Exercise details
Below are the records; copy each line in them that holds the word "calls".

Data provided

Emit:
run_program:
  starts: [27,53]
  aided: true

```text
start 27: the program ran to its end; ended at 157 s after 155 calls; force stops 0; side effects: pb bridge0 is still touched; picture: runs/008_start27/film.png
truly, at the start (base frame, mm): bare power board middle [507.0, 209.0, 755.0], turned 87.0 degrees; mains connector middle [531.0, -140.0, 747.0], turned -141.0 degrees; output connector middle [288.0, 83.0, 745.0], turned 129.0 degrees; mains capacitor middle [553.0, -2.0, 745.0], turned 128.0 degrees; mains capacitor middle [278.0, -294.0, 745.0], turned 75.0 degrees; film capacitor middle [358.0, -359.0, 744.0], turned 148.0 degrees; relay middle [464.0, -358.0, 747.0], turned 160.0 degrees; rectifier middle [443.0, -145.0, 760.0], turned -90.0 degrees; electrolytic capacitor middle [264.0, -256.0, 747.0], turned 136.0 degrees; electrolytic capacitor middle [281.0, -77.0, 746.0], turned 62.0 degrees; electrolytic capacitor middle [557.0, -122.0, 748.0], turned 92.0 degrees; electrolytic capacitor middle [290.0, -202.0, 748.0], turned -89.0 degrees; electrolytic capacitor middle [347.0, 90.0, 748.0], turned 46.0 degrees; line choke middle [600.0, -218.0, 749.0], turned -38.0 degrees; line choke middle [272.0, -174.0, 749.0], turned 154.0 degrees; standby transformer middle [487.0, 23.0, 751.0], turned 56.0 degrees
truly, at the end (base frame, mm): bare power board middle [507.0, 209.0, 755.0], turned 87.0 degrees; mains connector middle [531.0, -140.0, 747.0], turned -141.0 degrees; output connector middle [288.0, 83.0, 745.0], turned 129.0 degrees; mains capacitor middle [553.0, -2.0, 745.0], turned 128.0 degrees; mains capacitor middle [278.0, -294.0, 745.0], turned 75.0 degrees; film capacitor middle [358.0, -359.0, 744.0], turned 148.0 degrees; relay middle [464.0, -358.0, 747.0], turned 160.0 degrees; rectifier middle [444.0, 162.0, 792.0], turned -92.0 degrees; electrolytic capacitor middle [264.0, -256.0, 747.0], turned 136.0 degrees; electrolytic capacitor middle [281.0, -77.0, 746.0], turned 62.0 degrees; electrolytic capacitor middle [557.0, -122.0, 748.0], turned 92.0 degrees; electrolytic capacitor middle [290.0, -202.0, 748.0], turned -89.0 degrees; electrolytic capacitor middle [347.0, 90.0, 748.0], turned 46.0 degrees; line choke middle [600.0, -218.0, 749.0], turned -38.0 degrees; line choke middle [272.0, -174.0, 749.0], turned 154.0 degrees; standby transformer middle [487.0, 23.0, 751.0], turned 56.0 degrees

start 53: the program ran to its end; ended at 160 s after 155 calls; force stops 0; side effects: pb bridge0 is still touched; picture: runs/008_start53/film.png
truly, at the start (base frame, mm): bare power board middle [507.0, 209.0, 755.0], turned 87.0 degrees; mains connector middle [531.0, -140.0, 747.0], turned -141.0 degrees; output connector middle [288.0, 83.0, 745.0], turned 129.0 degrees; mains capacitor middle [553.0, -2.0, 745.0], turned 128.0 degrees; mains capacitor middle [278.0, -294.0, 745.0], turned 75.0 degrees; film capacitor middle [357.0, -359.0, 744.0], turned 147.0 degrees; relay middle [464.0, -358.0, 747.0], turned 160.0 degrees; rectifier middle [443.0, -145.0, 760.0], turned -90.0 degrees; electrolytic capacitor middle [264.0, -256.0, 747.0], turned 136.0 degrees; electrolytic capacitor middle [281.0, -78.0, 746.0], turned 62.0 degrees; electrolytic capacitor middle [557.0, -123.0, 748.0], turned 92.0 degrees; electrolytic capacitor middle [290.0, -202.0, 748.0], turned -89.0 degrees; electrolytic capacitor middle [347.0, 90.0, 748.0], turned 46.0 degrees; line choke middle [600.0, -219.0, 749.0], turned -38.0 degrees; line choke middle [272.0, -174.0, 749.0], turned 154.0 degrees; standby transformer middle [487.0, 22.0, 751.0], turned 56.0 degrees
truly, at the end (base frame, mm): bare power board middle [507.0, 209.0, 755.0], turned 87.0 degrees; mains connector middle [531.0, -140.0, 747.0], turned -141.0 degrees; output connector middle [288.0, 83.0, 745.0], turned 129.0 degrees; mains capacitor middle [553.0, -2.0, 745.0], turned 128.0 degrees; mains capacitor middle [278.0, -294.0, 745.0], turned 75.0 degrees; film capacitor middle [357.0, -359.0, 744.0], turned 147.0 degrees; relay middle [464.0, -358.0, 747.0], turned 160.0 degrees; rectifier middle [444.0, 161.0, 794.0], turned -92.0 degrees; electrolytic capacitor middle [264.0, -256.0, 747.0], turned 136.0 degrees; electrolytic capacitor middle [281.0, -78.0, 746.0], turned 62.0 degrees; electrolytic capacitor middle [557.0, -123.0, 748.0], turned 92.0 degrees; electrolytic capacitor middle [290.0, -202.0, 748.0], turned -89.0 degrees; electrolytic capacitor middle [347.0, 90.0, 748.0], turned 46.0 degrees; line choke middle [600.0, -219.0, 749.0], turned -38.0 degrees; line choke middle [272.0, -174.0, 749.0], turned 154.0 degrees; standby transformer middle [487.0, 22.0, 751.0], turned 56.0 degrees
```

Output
start 27: the program ran to its end; ended at 157 s after 155 calls; force stops 0; side effects: pb bridge0 is still touched; picture: runs/008_start27/film.png
start 53: the program ran to its end; ended at 160 s after 155 calls; force stops 0; side effects: pb bridge0 is still touched; picture: runs/008_start53/film.png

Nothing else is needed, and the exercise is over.